I am writing this blog post to explain the reasons behind my decision. The following are the two main reasons why I decided to drop support.
Bad Coding Style
This is the primary reason for me (even though it may sound a little selfish) to drop support for PHP 5.2 in my WordPress plugins.
Let me explain what I mean by bad coding style.
Any code that you are writing for WordPress, whether it is a theme or a plugin, has to work together with code from other plugins or themes. This means that you have to make sure that the name you give to your function is not used by any other plugin or theme.
PHP 5.3 added support for Namespace and closures to address the name collusion issue. But in PHP 5.2 there are no built-in way to fix this problem. Developers have invented their own ways (hacks) to handle this issue.
The most common approach is to add a prefix to all your functions and add a
function_exists() wrapper, or worse, enclose all these (non-related) functions inside a class to avoid name collusion. This defeats the fundamental purpose of Object Oriented Programming and is one of the main reasons why non-WordPress PHP developers hate WordPress developers.
Pretty much most of my WordPress plugins have a class just to avoid name collusion. Every time I do this I am left with a feeling of imperfectness. I have waited for WordPress to support PHP 5.3 so that I can use either Namespace or closures to avoid this. This feeling of imperfectness coupled with the fact that support for PHP 5.2 (and even PHP 5.3) is now unsupported, has pushed me to make this reason.
Now that we have seen the selfish reason, let’s see the other (slightly noble) reason 😉
PHP 5.2 is old, in fact very old
As I mentioned above PHP 5.2 is very old. It was released in Nov 2006 and support for it ended in Jan 2011. That means WordPress is supporting a software whose development stopped 4 years ago. In the web development world, that’s a very long period.
For the record, even support for PHP 5.3 has ended in Aug 2014. You can find the release and support dates for all PHP releases in the wikipedia article about PHP.
I am not saying that we shouldn’t use something just for the reason that it is old, but the main reason we shouldn’t use it is because support for it has ended. If a security issue is found then it will not be fixed. In the web development world running outdated and vulnerable code is asking for trouble.
By forcing my users to update from PHP 5.2 I am doing my bit to make the Internet a little safer (at least in my opinion).
You may feel that changing minimum requirement to PHP 5.3 (or above) might break the websites that are still running PHP 5.2, but I don’t think so.
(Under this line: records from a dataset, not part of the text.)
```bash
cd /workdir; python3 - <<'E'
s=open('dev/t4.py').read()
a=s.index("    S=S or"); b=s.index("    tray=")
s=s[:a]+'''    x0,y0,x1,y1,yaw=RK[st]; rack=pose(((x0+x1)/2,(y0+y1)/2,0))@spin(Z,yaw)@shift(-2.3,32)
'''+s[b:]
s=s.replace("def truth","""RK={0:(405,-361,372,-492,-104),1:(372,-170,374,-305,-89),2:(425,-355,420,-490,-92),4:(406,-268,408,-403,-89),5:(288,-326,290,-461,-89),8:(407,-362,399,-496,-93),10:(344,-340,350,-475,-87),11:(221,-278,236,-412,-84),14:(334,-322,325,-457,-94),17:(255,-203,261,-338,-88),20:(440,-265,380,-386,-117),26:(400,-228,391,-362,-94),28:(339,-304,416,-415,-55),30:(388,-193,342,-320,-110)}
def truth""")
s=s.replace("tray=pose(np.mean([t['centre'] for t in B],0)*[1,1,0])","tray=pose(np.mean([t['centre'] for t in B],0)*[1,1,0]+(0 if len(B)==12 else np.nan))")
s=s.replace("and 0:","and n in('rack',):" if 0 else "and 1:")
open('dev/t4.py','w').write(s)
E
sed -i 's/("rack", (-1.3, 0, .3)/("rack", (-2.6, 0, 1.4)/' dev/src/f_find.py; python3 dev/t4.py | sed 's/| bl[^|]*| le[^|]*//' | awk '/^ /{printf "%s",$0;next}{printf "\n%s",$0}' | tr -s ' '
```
Instead it could be the other way around. Ozh summarized it in a single sentence when he wrote about why WordPress should stop supporting PHP 5.2, a year ago.
The day WordPress says “we require PHP 5.3”, the whole web which is still running 5.2 switches to 5.3. Simple as that.
Transition for my plugins
The following is my plan to transition my plugins to PHP 5.3.
I am not going to rewrite all my WordPress plugins to support only PHP 5.3, that’s a huge amount of wasted effort. If the plugin is already working then I am not going to make any change to it. But if I am going to create a new plugin or making significant changes to the codebase to add new features, then I am not going to restrict myself to support PHP 5.2. Also, going forward I am not going to test my plugins in PHP 5.2.
This means that some of my plugins might continue to support PHP 5.2, but I am going to make it clear that PHP 5.3 or above is recommended and the code is not guaranteed to work in PHP 5.2.
If you strongly feel that I should support PHP 5.2 then I am very interested in knowing your views. Also if you are a WordPress plugin or a theme developer, then I am interested in knowing your view on this as well. Please leave a comment below about your own views on this.
Together, let’s hope that the powers behind WordPress make the decision to move away from PHP 5.2 before it is too late.